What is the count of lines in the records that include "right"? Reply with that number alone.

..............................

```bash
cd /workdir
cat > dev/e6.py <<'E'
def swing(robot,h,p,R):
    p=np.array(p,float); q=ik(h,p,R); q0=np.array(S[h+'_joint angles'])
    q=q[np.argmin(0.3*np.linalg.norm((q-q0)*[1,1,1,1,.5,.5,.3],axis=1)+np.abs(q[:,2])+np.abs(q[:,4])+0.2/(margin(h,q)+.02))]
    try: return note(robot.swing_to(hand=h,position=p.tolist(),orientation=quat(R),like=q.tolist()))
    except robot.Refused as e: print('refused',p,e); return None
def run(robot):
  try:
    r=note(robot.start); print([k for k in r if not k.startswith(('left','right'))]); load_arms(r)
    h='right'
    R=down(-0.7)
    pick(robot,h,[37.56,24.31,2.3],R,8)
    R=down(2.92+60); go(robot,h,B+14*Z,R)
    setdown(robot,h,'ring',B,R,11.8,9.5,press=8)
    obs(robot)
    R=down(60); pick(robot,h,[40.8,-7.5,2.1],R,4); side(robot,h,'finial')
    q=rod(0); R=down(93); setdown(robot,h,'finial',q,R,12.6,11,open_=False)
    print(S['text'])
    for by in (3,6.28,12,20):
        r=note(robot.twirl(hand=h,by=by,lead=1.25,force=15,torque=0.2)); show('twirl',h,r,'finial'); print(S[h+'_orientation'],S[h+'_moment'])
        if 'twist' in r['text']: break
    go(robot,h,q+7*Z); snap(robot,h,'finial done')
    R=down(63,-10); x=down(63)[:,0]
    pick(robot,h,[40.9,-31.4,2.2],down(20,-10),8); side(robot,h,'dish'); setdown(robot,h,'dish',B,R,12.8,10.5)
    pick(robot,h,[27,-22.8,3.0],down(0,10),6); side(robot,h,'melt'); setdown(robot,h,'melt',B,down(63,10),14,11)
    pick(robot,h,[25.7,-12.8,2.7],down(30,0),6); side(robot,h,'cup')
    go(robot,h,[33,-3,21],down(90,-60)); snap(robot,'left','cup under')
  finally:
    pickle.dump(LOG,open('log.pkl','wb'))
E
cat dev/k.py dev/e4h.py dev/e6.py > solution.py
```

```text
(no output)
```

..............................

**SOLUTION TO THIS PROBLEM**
2